Giraffes are tall and graceful. They are, as the author of Giraffe, J.M. Ledgard, tells us, capable of running faster than a horse and can kick with the strength of four. They are also, it would seem, grand vehicles of symbolic writing and metaphor designed to highlight the ills of Communism, the laziness and arrogance and secrecy of a country revolving around the concept of 'The People,' when really The Party comes first. Ledgard, in his first novel, has chosen an effective and exotic symbol for the subject of his work, but it all falls to pieces due to poor writing, heavy-handed metaphor and bland, pointless characters.
In 1975 Czechoslovakia, the Dvur Kralove Zoo was ordered to close its gate and prepare for a massacre of all animals infected with an African disease that could , if the disease spread, cause illness and death to millions of sheep and cows. The responsibility for the disease was placed in the hands - hooves - of thirty-two giraffes imported from Africa in 1972, which one character describes as the 'greatest migration of giraffes the world has ever seen.' Be that as it may, by 1975 the herd had increased to forty-nine, and all were to be killed, immediately.
Ledgard informs us that this novel is based on a true story, but that the details are either the loose truth or fabricated, where what actually occurred has disappeared in record and memory. This is fine, however, because the story serves mostly as a metaphor for the similarly diseased Communist state of Czechoslovakia. The writing is heavily symbolic, overly so, with the massacre of giraffes culminating in many references and comparisons to the death of Christ. Giraffes, while nice to look at and rather large, may not exactly sit well with people as Jesus-surrogates in a novel.
The story is told from a first-person point of view, mostly restricted to Emil, the 'Giraffe man' instructed to observe and take care of the animals from Africa to Czechoslovakia and when they arrive at the zoo, and Amina, a young sleep-walking girl who is fascinated by the grace and beauty of her city's newest arrivals. Also, we are introduced to the man who will eventually be forced to kill the animals and a scientist who is experimenting on the giraffe's blood. Finally, we have the point of view of Sněhurka, a white-bellied giraffe - Sněhurka meaning 'snow white' in Czech. Each of the different perspectives seems very similar, which is somewhat bearable when humans are involved, but bizarre and wrong-seeming when a giraffe is included. Why must all of the characters have exactly the same personality - which is, to be clear, no personality at all? Characters wander through streets and comment on the dreaminess of it all, and then they sit down and discuss things in very great detail with one another, massive stretches of information, not conversation. Further to that, the characters are very 'I' focused, in that most sentences start with 'I', which limits the strength of narrative cohesion. There is a feeling that the novel will never escape its own small boundaries. An example: 'I go to stand before the sink and sponge under my arms and between my legs. The dress I pull on clings to my skin. I put a kettle on the stove and light a flame under it. I stand still, listening to the music. I look up once more...' I, I, I, I, I. The construction of sentences, paragraphs and chapters suffer from this unvarying opening. Ledgard barely allows himself to breathe amongst the strict rules associated with such repetitious 'I'.

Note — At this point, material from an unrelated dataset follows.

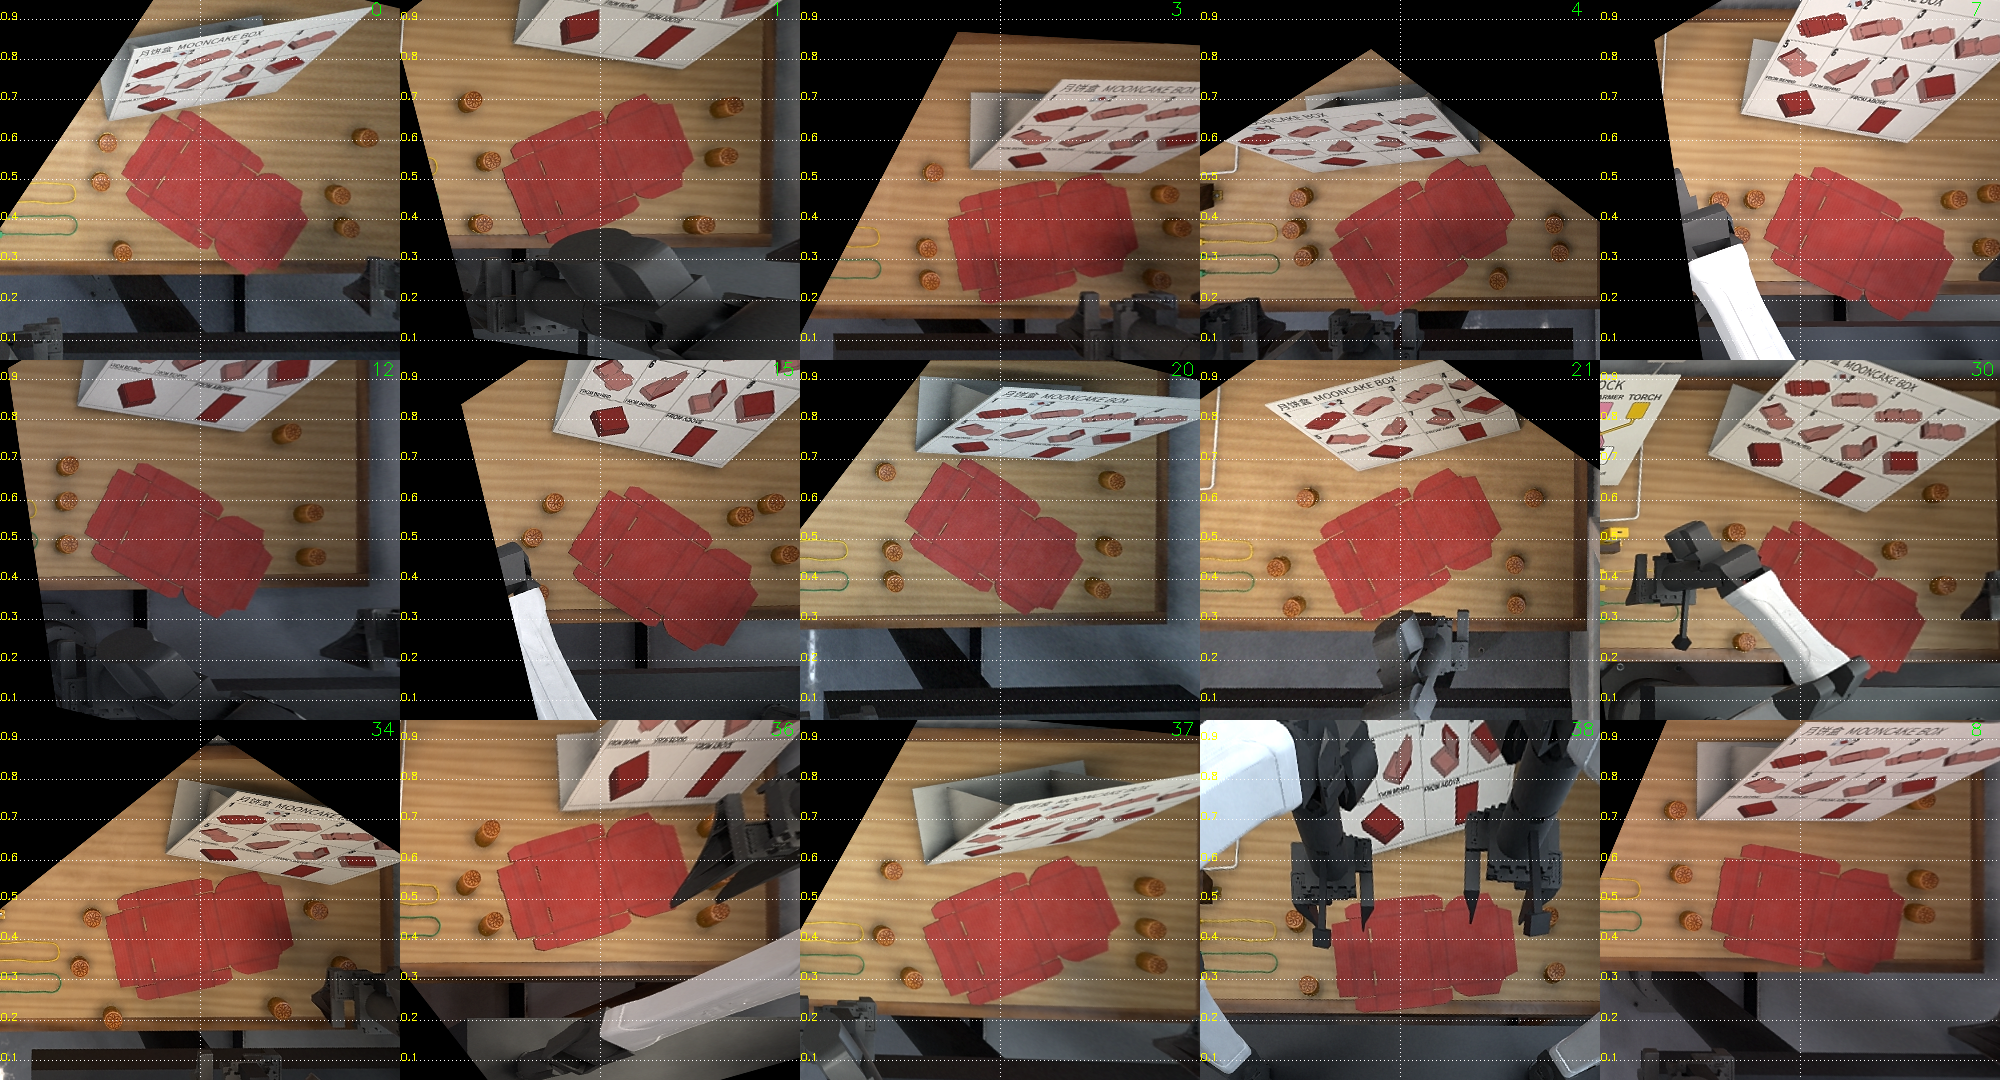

The last third of the novel is devoted almost exclusively to the massacre of the giraffes, an ending that is never made secret throughout the work. For all its dream-like vagueness, the story does have a sinister, lurking aspect in that we know a great deal of death is soon to come. And when it does, it is surprisingly effective. The killing is told from the point of view of all characters, excluding Sněhurka. Scenes of death and snippets of conversation are repeated, over and over again. The metaphor underlying this death is one of violence and destruction heralding the birth of something new, something better – and, as world history tells us, Communism was to die a few decades later. This metaphor is heavy-handed and distracting, but the power of repetition in the writing redeems the death of the giraffes. It is a confusing book which has a very weak first two-thirds and a comparatively much stronger final third.
Where, then, does the novel stand? This is Ledgard's first novel, which allows him a great deal of slack. The text is easily digestible, which means the final section will quickly approach. But is it right to ask the reader to wade through two hundred pages of dreamy, ill-focused symbolism to arrive at admittedly quality writing and powerful imagery? This reviewer remains undecided. There is a lot that went wrong with Giraffe, but the climax is not one of them. Perhaps in the future Ledgard will write a work that remains consistently high in quality and effectiveness throughout the entire piece. Sadly, Giraffe is not that piece.